Tyler, who teaches a class on comic, graphic novels and sequential art at the University of Cincinnati, recently published a three-volume graphic novel “You’ll Never Know,” to tell the story of her father’s experience as a World War II veteran and how it shaped her family’s history.

It was the first book of the trilogy, “A Good and Decent Man,” that caught Jenkins’ eye as he began research for a book he’s writing about comics. His tentative title: “Comics… and Stuff.”

“I’m interested in the stuff of everyday life… the sense of material culture that we surround ourselves with,” said Jenkins, who is USC Provost’s Professor of Communication, Journalism, Cinematic Arts and Education. He spoke to an audience gathered in USC Annenberg’s auditorium, on a stage spread with the papers, pens, hats, flowers, and the lining of Tyler’s father’s military jacket – all things, she said, that illustrate her muse and her process.

“Democratic debris,” as Jenkins called it, “carries cultural memories, carries emotional baggage.” His interest lies in exploring how we deal with the baggage and work with it. “My idea is that comics are a particularly powerful medium for exploring these memes, in part because there’s such a rich layer of texture and detail built into it.”

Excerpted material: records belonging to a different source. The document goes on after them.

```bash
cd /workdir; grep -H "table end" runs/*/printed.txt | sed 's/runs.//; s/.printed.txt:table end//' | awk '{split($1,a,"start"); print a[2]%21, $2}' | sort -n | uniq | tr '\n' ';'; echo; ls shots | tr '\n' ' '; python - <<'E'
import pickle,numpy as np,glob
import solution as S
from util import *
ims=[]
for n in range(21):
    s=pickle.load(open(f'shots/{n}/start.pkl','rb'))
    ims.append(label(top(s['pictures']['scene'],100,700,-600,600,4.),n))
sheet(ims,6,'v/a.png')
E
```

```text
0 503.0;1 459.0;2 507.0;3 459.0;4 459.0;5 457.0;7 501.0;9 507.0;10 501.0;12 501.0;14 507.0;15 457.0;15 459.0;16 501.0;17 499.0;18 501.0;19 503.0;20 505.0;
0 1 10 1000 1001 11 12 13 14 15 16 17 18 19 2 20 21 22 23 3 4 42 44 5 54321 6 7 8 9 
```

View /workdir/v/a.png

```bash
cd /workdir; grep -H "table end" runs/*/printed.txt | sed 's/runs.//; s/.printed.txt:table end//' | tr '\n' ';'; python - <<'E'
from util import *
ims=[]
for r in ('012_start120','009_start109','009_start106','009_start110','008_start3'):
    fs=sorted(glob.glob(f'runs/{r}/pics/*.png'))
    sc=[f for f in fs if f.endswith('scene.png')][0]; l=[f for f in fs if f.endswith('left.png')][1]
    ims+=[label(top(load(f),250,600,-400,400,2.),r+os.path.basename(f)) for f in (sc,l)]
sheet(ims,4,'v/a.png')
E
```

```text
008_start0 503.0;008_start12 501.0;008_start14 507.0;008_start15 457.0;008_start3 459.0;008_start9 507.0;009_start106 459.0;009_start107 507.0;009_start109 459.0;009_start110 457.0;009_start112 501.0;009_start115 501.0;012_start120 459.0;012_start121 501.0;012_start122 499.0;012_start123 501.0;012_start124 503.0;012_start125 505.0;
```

Carol TylerTyler’s book about her father “really clicked for me,” Jenkins said, because “she was telling the story of her parents’ generation and also my parents’ generation.”

“There are so many details in the book that left me feeling like I knew Carol and the world she grew up in. I was intrigued by the power of the graphic novel to tell the story of the greatest generation, as they’ve been called,” he said.

At the same time, the medium lets us “puncture that story…  to look beneath the hood, so to speak, to understand what she titled one of the books – ‘Collateral Damage’ – that may still be experienced from that generation’s exposure to World War II and its aftermath,” Jenkins said.

Tyler, as an underground comic artist in the 1980s in San Francisco, became known as one of the women leading the movement. She was part of an influential anthology called “Twisted Sisters” and “Wimmen’s Comix.”

Early on, Tyler, whose pen name is C. Tyler, began using her personal experiences as material for her stories and books.

“I always felt like I was fair game – my own life. Whatever it takes to get the idea across,” she said. “I want there to be a resonating truth in everything I say.”

“You’ll Never Know” was sparked by a phone conversation between Tyler and her dad, when he unexpectedly opened up to her about the “rivers of blood” he’d seen as a soldier in World War II. After hours of interviews with him, she expanded his memories into a fully fleshed out story of her life and her parents’ lives.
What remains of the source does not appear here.